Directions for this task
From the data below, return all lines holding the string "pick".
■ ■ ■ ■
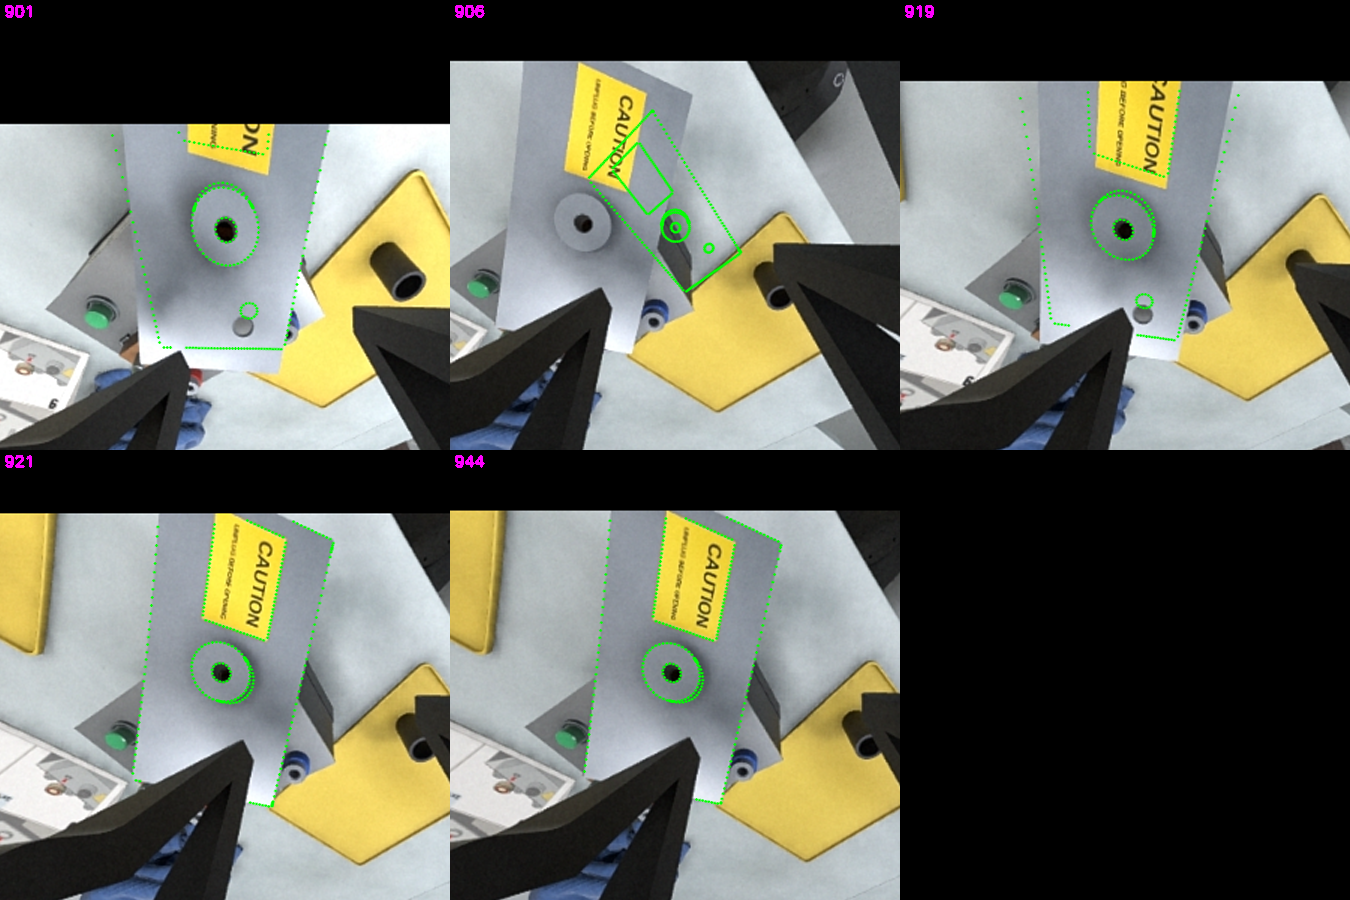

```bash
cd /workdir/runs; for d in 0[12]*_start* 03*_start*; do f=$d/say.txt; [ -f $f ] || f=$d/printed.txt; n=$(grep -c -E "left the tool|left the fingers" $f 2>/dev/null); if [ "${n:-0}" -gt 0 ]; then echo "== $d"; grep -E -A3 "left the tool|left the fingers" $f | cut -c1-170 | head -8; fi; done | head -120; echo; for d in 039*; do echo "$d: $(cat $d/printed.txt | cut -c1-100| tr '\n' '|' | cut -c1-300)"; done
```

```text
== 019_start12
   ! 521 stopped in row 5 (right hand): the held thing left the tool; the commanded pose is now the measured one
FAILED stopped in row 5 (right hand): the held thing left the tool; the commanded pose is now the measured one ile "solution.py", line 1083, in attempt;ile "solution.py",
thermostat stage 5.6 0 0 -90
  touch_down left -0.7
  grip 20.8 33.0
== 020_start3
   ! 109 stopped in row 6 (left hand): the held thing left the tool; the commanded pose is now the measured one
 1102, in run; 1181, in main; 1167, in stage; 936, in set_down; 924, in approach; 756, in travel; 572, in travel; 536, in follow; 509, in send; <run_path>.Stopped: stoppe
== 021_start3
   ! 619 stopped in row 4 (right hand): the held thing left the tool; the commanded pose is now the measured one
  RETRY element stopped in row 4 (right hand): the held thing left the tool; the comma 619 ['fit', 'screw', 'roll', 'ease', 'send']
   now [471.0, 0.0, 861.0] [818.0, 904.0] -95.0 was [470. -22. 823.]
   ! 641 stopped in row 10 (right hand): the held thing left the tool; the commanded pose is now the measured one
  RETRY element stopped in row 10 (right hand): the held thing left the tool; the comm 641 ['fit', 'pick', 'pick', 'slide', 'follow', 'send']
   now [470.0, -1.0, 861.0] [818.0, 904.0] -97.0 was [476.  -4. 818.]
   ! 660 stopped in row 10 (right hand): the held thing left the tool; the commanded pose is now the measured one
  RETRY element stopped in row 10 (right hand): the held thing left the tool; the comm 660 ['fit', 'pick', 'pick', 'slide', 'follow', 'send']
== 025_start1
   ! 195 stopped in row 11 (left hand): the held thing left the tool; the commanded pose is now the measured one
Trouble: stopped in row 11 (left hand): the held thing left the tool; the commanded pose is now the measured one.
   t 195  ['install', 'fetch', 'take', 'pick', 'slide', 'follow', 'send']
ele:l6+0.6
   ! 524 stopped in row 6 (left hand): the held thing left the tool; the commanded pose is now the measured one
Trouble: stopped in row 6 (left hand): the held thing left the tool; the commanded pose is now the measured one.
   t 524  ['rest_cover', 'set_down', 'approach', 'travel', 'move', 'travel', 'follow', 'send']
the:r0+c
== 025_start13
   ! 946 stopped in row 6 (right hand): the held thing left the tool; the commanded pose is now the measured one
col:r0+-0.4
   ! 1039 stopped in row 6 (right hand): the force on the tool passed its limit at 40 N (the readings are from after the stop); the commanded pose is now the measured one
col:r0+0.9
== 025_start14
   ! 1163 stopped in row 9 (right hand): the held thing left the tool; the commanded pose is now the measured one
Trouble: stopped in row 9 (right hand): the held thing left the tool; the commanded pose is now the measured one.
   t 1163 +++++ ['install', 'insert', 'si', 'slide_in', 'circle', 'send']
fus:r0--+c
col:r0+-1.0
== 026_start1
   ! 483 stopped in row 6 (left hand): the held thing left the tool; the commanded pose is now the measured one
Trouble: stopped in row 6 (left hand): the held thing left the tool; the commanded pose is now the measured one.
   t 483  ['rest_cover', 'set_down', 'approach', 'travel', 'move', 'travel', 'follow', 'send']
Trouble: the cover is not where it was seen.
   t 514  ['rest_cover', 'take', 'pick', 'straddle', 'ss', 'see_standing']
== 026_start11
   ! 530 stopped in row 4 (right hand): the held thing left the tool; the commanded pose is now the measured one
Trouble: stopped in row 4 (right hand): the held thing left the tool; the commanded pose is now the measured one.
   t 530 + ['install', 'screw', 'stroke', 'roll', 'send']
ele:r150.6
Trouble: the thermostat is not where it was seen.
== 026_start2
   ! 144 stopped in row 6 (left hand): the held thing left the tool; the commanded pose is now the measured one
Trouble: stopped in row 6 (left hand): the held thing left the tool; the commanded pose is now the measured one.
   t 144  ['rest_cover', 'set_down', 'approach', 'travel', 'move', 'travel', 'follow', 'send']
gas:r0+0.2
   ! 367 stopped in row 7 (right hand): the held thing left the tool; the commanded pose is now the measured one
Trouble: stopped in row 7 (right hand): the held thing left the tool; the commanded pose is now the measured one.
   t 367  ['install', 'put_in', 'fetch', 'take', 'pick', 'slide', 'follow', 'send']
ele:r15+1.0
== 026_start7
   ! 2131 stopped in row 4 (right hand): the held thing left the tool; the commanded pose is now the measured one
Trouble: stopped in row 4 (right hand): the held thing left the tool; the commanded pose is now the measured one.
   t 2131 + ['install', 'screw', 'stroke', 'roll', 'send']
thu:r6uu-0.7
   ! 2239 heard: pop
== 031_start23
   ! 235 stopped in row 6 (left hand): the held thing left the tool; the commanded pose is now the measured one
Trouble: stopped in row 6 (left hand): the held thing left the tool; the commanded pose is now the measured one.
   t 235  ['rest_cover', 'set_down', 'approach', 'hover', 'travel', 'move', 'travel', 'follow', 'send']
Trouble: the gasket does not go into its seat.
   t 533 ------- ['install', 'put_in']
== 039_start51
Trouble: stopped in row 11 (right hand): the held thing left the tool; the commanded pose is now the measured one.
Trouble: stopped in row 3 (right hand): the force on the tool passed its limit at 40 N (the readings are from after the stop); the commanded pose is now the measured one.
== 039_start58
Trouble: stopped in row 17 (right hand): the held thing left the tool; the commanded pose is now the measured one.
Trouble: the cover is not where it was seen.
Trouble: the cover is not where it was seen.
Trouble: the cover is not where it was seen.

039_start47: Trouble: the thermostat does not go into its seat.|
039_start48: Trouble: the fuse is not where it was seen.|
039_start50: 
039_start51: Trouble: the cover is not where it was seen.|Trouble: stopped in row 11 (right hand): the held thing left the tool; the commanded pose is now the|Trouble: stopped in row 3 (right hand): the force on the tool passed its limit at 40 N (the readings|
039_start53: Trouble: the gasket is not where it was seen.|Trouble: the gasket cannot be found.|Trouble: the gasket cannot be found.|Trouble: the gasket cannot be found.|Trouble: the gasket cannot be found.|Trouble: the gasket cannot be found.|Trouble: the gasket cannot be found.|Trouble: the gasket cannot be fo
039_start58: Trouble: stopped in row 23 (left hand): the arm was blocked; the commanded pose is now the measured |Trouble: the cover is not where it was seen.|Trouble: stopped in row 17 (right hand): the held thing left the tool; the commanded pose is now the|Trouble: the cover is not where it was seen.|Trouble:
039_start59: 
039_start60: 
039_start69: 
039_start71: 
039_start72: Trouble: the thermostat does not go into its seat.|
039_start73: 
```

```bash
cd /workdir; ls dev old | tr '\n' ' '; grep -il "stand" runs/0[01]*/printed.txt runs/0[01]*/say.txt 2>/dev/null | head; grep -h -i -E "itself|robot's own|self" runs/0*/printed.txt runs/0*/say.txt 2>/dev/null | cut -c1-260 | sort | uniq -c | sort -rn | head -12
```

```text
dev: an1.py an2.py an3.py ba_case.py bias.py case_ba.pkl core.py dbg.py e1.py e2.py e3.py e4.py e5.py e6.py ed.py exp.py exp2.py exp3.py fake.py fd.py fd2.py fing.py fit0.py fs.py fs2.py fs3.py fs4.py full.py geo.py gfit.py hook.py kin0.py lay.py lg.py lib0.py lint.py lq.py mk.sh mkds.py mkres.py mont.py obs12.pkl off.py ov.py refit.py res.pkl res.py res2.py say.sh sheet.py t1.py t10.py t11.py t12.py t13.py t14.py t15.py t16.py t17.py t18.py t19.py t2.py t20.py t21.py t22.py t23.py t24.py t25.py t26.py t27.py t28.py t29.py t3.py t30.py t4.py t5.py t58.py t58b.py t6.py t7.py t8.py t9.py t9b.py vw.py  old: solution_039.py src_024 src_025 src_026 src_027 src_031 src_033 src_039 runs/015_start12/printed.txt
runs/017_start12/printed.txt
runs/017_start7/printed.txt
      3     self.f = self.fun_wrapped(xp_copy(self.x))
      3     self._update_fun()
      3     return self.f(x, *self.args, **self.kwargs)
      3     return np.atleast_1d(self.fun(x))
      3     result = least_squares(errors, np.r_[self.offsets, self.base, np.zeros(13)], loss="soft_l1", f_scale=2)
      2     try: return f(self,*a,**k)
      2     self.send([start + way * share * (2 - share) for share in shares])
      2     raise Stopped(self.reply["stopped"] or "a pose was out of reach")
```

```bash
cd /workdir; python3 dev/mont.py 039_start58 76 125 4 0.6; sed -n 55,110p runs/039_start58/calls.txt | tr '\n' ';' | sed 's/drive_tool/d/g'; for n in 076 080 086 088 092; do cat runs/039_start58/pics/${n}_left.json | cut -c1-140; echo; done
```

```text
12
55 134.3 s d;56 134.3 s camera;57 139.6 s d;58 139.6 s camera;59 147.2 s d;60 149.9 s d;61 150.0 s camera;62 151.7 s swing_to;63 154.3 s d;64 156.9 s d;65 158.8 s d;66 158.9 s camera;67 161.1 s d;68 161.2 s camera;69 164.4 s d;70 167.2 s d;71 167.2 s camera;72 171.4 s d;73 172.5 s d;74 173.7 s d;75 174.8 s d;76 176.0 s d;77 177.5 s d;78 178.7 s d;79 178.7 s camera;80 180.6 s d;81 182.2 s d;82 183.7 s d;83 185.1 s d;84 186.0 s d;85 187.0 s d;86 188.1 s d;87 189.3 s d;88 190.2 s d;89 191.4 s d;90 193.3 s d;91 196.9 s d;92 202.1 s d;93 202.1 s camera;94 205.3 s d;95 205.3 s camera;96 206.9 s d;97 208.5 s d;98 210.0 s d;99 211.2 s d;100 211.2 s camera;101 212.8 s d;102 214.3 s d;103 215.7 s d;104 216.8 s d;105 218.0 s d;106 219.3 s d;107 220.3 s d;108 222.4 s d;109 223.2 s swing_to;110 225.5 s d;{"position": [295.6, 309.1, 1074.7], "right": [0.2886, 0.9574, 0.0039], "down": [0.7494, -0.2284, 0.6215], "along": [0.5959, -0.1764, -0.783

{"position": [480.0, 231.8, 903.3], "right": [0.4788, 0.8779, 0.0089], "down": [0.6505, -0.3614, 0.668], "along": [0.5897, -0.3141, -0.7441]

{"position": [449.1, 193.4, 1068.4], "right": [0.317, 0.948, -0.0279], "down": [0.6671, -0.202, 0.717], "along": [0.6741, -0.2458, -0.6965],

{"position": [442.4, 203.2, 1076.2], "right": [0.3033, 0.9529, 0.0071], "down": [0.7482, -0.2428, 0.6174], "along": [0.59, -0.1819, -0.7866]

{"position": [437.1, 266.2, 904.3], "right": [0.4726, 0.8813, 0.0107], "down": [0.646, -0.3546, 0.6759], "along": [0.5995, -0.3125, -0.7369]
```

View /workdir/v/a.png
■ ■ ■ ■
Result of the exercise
  RETRY element stopped in row 10 (right hand): the held thing left the tool; the comm 641 ['fit', 'pick', 'pick', 'slide', 'follow', 'send']
  RETRY element stopped in row 10 (right hand): the held thing left the tool; the comm 660 ['fit', 'pick', 'pick', 'slide', 'follow', 'send']
   t 195  ['install', 'fetch', 'take', 'pick', 'slide', 'follow', 'send']
   t 514  ['rest_cover', 'take', 'pick', 'straddle', 'ss', 'see_standing']
   t 367  ['install', 'put_in', 'fetch', 'take', 'pick', 'slide', 'follow', 'send']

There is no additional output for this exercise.